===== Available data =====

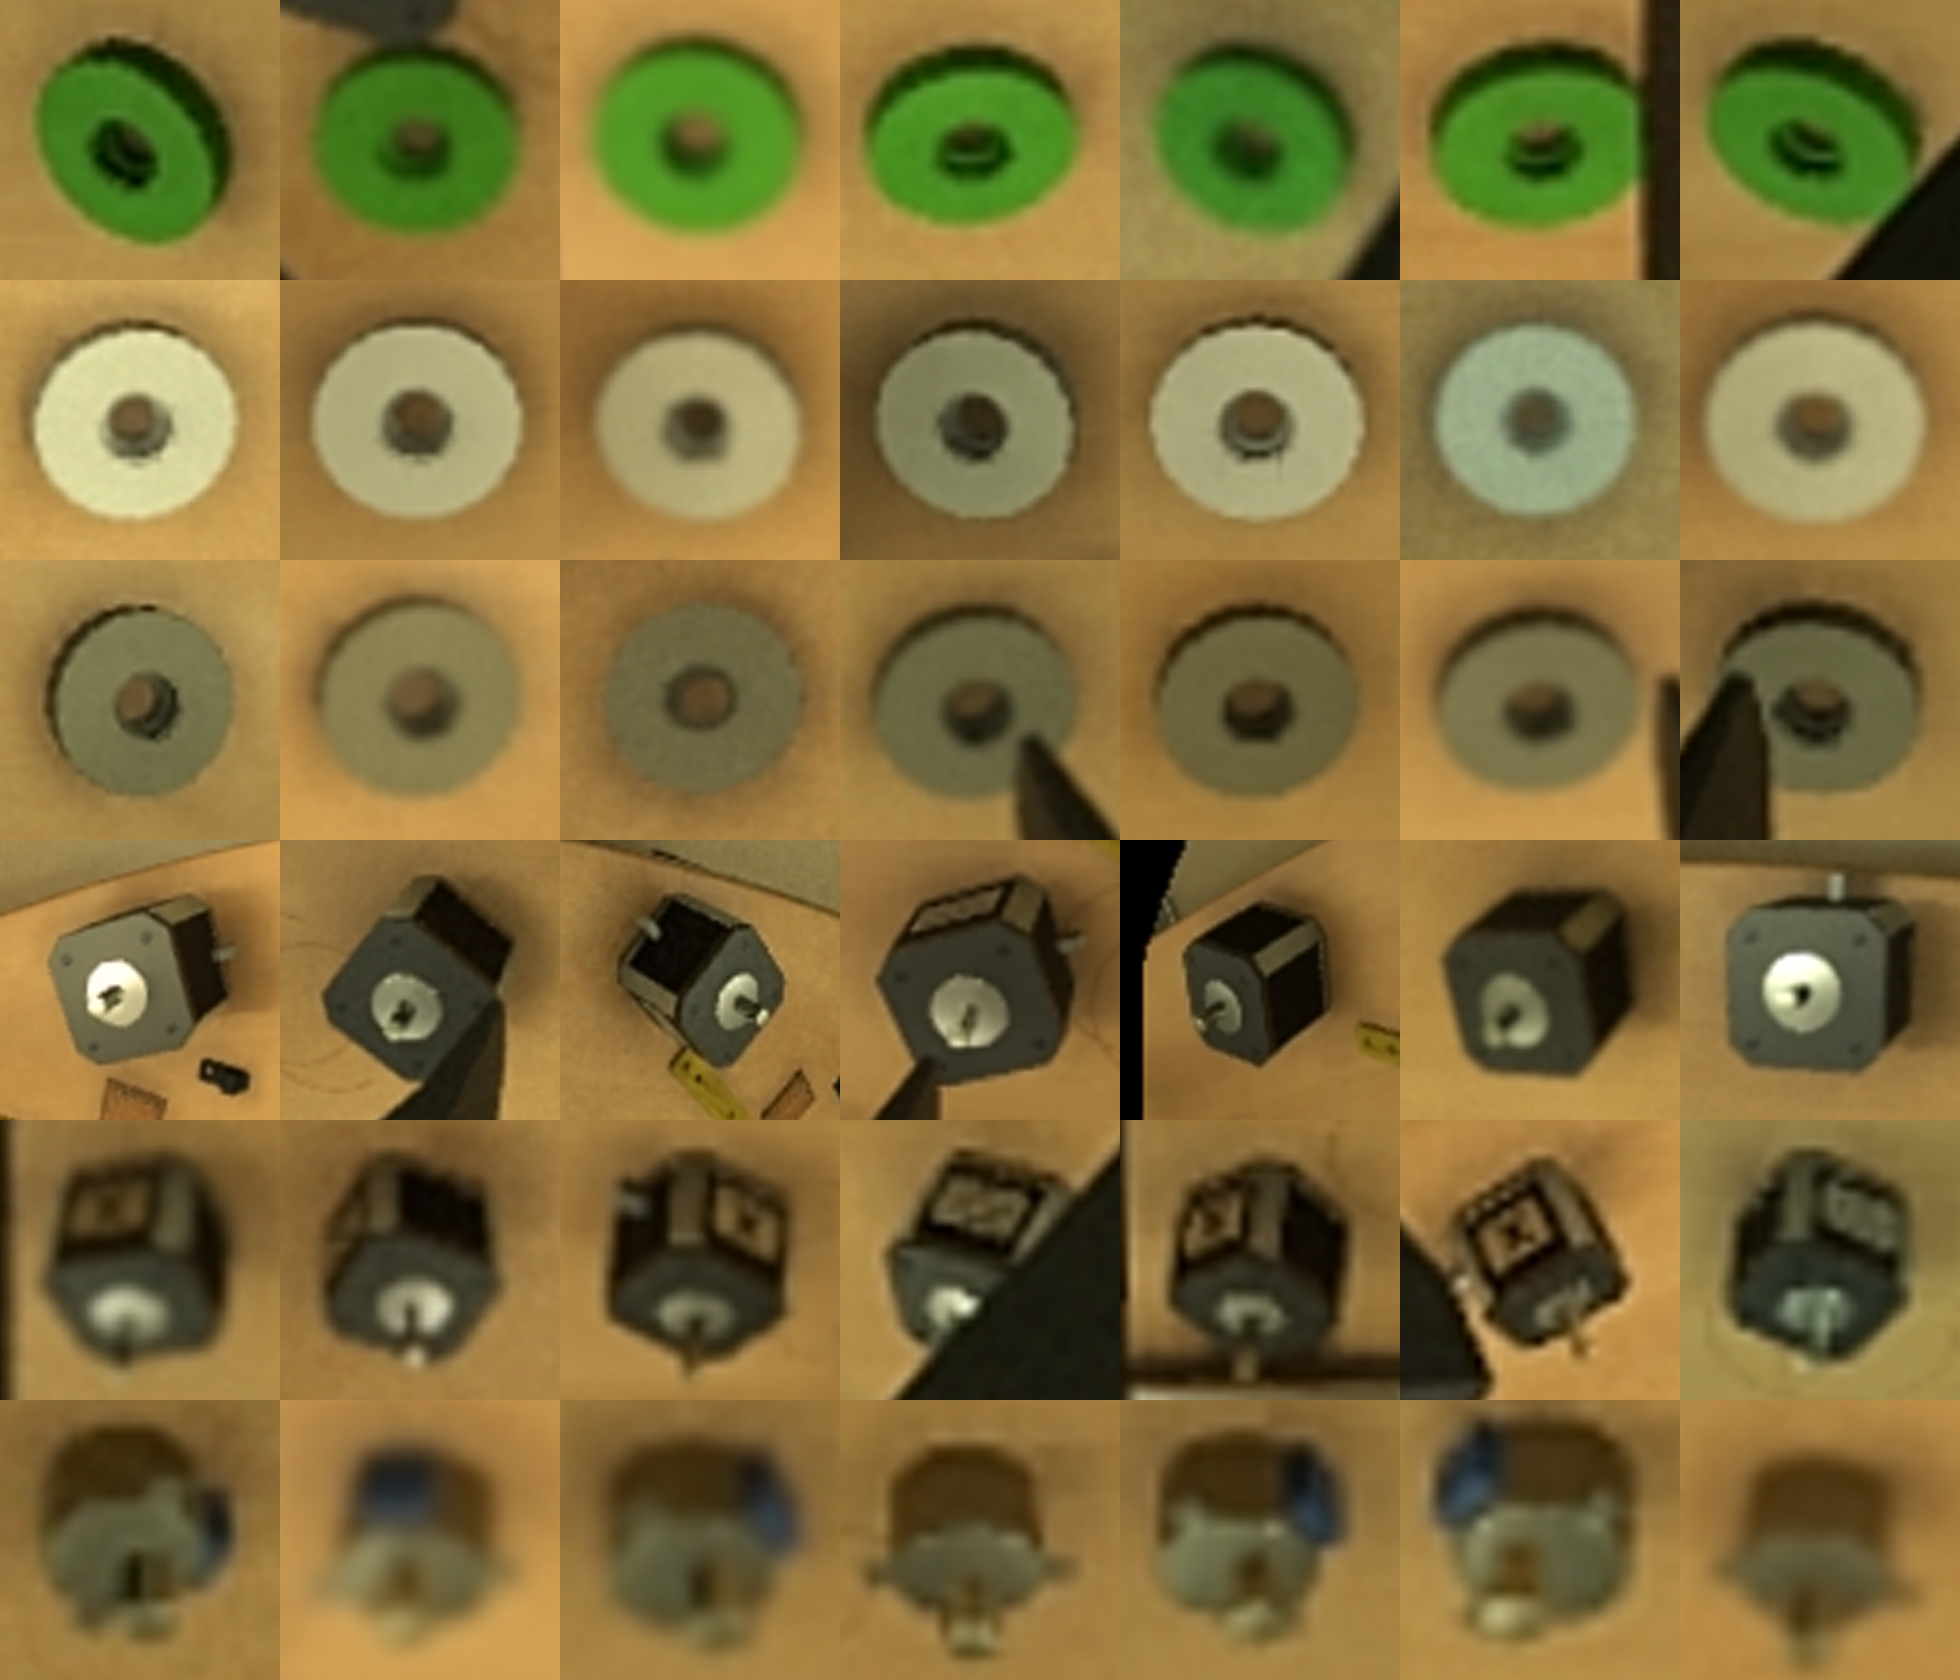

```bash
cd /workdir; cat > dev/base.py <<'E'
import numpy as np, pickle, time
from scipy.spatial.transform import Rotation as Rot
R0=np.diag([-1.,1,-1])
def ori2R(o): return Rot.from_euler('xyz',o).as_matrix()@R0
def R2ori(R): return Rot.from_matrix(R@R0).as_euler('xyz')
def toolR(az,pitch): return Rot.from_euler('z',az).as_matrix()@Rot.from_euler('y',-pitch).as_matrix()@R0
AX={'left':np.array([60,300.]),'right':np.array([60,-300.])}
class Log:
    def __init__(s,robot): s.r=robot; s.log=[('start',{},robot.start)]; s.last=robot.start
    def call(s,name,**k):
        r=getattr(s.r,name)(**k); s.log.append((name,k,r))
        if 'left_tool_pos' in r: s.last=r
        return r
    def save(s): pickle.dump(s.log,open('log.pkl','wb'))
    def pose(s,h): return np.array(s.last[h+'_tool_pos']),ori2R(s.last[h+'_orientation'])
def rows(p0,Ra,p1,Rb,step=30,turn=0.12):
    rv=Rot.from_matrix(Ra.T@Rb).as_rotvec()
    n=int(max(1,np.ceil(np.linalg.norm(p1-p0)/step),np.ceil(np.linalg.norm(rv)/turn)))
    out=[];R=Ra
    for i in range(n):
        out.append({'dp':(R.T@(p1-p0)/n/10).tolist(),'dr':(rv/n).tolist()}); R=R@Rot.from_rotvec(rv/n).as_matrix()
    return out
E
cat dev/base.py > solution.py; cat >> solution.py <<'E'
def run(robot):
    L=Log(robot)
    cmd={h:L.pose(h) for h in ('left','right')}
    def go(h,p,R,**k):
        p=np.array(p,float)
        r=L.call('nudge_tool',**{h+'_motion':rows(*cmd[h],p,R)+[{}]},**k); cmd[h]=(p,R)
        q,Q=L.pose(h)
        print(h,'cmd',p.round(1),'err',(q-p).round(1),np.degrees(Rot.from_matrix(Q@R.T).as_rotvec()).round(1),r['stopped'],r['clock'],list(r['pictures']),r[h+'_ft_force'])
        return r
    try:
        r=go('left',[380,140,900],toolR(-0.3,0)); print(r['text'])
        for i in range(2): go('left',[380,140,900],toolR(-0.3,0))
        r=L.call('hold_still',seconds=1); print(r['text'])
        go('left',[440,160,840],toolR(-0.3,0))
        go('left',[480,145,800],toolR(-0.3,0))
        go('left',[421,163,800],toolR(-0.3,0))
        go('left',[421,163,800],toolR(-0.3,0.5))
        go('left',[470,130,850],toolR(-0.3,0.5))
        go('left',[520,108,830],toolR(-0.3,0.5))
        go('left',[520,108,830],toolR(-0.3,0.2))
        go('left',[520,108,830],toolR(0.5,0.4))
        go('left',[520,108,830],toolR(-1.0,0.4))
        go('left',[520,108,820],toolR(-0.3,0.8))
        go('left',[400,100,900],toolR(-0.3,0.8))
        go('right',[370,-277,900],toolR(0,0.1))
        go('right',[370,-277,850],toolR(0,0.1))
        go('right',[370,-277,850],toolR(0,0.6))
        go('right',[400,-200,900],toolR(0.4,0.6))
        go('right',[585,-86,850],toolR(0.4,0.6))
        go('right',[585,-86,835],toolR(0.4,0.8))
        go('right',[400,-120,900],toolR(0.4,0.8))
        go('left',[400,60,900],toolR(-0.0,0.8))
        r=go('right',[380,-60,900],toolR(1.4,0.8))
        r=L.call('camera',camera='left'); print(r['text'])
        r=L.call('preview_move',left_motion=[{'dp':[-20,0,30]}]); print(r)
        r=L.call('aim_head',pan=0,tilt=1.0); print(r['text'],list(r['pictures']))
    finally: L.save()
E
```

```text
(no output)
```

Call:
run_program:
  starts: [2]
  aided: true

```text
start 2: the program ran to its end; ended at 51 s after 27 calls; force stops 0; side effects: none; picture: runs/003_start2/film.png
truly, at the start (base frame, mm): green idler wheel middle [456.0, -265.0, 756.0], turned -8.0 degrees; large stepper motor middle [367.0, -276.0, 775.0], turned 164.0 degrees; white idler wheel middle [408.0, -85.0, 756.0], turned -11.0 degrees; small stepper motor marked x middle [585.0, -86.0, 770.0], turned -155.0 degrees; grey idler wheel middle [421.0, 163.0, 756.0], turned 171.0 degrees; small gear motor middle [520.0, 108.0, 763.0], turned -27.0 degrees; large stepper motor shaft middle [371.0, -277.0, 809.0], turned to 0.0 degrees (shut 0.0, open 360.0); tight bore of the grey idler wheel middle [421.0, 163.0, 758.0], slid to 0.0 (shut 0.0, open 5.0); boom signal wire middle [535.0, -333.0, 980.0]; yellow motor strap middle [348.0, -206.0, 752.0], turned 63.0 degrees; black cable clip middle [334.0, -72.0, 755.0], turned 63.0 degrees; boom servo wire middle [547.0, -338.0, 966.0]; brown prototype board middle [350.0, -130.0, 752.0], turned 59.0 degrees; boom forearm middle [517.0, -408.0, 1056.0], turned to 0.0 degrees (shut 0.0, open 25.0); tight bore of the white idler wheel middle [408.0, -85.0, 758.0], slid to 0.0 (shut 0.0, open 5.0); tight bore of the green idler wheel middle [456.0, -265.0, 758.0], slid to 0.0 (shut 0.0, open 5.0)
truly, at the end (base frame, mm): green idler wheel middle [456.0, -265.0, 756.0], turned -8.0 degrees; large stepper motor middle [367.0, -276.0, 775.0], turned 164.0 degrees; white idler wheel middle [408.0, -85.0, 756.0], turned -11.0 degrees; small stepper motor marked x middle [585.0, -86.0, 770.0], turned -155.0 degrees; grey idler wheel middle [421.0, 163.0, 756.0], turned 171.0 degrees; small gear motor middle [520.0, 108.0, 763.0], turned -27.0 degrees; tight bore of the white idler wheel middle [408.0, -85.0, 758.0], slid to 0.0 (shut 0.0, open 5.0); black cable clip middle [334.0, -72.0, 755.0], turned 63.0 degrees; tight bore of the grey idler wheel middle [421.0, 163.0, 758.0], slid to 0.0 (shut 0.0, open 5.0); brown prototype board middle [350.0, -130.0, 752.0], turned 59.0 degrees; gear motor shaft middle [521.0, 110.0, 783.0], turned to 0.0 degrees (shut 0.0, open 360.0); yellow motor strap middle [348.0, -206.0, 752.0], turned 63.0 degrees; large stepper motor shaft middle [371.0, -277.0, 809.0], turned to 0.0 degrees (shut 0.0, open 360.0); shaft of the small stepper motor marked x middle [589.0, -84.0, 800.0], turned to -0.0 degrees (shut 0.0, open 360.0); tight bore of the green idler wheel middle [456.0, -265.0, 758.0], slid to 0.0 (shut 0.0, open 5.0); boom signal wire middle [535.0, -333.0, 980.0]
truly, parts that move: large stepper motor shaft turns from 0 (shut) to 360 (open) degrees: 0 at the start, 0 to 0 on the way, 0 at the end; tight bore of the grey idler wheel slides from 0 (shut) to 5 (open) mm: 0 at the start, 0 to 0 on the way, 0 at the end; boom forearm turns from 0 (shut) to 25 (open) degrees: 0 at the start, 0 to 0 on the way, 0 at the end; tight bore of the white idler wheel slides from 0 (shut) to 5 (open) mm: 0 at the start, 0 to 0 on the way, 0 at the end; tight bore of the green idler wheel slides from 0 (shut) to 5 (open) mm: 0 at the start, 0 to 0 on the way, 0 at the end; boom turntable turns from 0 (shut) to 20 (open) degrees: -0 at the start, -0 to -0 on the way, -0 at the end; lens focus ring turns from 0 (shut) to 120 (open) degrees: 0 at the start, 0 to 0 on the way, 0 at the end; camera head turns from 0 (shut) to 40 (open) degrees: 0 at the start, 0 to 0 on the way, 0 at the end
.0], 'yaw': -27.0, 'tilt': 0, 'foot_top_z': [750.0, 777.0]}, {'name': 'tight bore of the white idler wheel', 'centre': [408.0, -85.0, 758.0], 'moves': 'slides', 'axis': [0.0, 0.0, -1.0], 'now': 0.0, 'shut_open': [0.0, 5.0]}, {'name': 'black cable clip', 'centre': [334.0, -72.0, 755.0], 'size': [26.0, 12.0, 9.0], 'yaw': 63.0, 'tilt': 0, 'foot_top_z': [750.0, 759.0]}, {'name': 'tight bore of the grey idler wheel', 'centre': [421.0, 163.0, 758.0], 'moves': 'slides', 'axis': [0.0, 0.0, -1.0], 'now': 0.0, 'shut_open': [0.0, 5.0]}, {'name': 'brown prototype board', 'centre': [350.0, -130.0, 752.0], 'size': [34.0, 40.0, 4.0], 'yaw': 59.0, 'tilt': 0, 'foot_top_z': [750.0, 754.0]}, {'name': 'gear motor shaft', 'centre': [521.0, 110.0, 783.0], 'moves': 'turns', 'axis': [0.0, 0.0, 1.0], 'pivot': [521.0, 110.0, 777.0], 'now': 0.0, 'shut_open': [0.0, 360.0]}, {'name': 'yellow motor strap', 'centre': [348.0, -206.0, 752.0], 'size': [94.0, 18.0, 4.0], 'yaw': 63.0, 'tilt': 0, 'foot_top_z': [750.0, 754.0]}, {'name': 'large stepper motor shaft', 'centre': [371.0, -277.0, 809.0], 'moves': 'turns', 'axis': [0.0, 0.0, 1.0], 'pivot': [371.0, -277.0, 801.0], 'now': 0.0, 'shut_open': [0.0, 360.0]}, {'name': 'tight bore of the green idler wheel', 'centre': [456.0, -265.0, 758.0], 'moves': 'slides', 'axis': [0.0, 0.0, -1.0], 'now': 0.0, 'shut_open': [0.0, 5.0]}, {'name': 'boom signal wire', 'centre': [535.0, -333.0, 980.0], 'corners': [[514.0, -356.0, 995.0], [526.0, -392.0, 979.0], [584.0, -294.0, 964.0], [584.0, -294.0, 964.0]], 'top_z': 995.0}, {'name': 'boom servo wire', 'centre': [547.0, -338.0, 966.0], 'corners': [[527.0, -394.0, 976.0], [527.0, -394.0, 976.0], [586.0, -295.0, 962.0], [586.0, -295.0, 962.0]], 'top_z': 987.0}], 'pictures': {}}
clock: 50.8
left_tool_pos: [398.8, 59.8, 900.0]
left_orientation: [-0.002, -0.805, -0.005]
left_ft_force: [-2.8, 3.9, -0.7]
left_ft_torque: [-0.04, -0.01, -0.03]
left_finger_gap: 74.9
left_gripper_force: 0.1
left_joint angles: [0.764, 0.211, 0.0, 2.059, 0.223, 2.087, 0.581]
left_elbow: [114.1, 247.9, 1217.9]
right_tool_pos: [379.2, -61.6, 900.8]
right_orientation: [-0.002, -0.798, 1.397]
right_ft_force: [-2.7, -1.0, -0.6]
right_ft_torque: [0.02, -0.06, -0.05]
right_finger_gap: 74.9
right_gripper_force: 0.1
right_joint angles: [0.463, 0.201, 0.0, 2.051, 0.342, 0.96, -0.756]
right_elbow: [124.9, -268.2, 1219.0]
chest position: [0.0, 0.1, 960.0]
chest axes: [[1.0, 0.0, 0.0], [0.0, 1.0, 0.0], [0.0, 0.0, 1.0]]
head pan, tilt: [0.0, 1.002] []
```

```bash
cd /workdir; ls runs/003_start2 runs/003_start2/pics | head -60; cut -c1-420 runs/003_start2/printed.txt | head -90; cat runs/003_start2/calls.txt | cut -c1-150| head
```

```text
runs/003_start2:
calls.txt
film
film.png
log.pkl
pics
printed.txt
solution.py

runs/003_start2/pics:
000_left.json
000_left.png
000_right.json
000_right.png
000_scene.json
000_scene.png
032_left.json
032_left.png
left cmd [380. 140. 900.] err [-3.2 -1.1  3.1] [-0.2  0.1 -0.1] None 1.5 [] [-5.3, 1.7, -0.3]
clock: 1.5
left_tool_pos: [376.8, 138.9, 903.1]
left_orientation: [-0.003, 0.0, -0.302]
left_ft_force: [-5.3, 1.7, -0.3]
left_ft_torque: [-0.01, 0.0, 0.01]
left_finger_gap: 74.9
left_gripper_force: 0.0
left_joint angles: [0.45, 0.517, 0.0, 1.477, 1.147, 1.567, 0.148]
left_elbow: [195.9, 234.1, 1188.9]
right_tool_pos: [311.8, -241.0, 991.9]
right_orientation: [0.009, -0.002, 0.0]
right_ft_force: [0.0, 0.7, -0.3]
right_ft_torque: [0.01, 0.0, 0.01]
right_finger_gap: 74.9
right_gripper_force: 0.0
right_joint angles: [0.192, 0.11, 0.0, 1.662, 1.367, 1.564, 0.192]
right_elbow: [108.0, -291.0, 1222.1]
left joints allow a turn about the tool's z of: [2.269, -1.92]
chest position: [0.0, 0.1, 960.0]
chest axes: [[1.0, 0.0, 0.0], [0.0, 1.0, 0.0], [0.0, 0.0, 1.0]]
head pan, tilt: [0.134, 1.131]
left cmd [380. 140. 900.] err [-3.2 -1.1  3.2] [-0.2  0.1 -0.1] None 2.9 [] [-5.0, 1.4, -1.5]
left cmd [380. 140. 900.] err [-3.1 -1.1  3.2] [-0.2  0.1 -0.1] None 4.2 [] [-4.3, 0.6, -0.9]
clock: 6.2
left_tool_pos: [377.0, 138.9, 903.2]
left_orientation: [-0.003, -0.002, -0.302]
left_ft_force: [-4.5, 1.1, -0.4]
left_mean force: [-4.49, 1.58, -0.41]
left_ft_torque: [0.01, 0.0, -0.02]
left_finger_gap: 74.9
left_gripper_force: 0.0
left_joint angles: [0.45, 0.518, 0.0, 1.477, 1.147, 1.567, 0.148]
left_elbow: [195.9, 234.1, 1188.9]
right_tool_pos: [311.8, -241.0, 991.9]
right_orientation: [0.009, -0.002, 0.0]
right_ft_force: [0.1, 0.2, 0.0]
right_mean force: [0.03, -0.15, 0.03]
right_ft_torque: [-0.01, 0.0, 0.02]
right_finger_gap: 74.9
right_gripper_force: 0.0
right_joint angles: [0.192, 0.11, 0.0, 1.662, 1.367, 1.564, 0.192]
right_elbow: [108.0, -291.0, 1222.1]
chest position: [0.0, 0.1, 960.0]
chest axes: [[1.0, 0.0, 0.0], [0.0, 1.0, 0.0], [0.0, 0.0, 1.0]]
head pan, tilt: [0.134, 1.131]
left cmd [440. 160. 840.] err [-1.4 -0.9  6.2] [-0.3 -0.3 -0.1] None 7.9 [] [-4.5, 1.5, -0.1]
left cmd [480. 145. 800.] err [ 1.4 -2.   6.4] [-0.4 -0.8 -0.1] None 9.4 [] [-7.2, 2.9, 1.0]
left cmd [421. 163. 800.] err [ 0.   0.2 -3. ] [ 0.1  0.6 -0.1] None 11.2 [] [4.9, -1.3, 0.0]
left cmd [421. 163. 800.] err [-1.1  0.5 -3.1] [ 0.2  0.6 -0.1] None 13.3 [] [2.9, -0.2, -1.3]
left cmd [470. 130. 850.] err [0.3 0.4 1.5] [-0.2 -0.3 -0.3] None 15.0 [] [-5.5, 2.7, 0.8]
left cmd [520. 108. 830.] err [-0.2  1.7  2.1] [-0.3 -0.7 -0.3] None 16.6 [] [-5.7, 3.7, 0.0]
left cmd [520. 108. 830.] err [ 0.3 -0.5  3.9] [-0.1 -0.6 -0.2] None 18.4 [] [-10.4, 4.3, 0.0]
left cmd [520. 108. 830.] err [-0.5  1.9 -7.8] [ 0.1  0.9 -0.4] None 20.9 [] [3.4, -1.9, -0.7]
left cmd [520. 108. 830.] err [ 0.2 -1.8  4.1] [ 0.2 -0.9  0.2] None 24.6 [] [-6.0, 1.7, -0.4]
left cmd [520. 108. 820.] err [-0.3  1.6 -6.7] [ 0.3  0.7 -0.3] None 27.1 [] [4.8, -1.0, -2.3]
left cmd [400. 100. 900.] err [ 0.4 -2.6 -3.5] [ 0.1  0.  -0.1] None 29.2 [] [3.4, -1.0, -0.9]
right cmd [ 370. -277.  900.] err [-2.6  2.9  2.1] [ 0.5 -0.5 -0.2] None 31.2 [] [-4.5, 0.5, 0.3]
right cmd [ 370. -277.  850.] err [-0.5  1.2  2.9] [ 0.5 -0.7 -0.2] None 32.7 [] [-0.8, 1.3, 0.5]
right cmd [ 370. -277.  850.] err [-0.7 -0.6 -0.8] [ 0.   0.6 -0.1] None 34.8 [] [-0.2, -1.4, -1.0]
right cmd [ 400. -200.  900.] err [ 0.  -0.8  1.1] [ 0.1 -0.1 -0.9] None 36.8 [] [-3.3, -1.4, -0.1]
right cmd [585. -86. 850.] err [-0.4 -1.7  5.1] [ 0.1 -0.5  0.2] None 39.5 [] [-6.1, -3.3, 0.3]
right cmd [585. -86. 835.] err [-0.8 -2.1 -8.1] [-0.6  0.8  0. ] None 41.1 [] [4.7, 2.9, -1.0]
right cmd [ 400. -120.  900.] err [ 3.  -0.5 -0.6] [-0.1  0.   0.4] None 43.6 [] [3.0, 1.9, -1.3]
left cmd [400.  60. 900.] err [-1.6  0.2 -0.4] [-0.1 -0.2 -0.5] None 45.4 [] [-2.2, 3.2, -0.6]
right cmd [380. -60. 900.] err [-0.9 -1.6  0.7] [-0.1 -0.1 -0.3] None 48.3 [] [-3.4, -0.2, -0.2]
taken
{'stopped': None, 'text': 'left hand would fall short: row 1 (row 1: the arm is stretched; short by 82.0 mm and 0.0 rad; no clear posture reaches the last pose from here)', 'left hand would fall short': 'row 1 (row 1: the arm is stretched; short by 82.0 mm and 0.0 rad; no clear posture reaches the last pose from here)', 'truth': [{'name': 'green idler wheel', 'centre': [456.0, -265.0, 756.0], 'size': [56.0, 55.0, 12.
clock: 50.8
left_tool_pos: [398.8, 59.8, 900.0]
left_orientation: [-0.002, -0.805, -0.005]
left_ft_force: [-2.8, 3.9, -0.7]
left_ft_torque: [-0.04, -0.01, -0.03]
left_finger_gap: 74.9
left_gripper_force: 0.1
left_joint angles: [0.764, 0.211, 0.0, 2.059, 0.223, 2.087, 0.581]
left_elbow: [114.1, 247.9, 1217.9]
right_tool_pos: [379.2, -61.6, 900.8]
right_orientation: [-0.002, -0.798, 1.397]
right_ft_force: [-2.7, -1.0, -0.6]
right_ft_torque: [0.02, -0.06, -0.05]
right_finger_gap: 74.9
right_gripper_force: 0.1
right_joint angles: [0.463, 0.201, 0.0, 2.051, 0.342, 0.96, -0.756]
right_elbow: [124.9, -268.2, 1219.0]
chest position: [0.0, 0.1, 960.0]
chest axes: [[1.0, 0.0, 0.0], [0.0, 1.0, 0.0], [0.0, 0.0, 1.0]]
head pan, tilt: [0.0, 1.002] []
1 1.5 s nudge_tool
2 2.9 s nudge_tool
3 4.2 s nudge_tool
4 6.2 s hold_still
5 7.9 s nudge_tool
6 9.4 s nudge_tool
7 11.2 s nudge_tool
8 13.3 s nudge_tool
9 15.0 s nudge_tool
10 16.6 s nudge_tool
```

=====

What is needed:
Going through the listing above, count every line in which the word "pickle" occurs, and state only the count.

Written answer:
2